Trex Company Inc (TREX)

Solvency ratios

Dec 31, 2024 Sep 30, 2024 Jun 30, 2024 Mar 31, 2024 Dec 31, 2023 Sep 30, 2023 Jun 30, 2023 Mar 31, 2023 Dec 31, 2022 Sep 30, 2022 Jun 30, 2022 Mar 31, 2022 Dec 31, 2021 Sep 30, 2021 Jun 30, 2021 Mar 31, 2021 Dec 31, 2020 Sep 30, 2020 Jun 30, 2020 Mar 31, 2020
Debt-to-assets ratio 0.00 0.00 0.00 0.00 0.00 0.00 0.00 0.00 0.00 0.00 0.00 0.00 0.00 0.00 0.00 0.00 0.00 0.00 0.00 0.00
Debt-to-capital ratio 0.00 0.00 0.00 0.00 0.00 0.00 0.00 0.00 0.00 0.00 0.00 0.00 0.00 0.00 0.00 0.00 0.00 0.00 0.00 0.00
Debt-to-equity ratio 0.00 0.00 0.00 0.00 0.00 0.00 0.00 0.00 0.00 0.00 0.00 0.00 0.00 0.00 0.00 0.00 0.00 0.00 0.00 0.00
Financial leverage ratio 1.56 1.43 1.42 1.61 1.30 1.44 1.72 2.02 1.80 1.51 1.38 1.35 1.27 1.32 1.39 1.53 1.31 1.32 1.34 1.40

Trex Company Inc's solvency ratios reflect a strong financial position with consistently low debt levels over the years. The Debt-to-Assets ratio has consistently remained at 0.00, indicating that the company has no debt relative to its total assets.

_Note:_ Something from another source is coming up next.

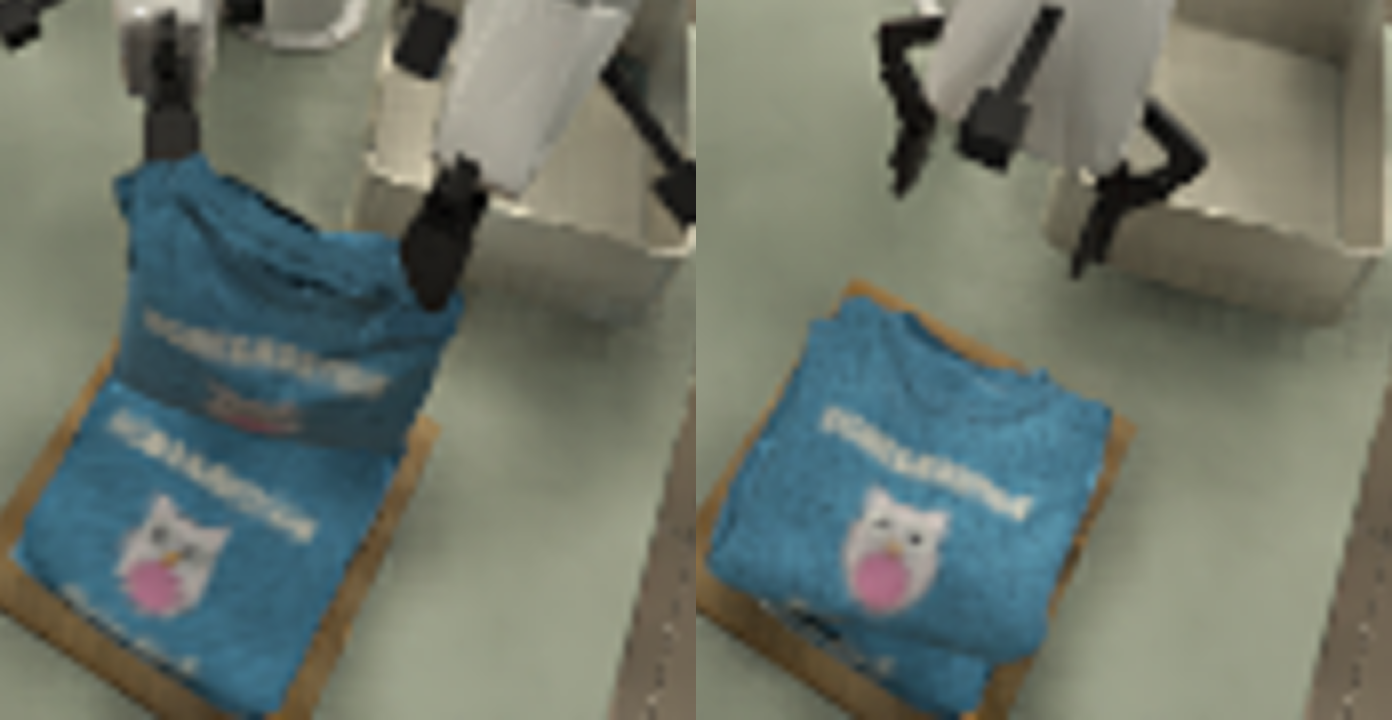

Similarly, the Debt-to-Capital ratio and Debt-to-Equity ratio have also maintained a consistent 0.00 level, signifying that the company's capital structure is primarily equity-financed.

The Financial Leverage ratio, which measures the extent of a company's financial leverage, has shown some fluctuation over the years but generally remains within a manageable range. The ratio decreased from 1.40 to 1.31 by the end of 2020 but experienced an increase in subsequent years, reaching a peak of 2.02 in March 2023 before gradually declining to 1.56 by December 2024. This indicates that the company has been utilizing debt to finance its operations more aggressively in recent years but has been able to maintain a balanced level of leverage overall.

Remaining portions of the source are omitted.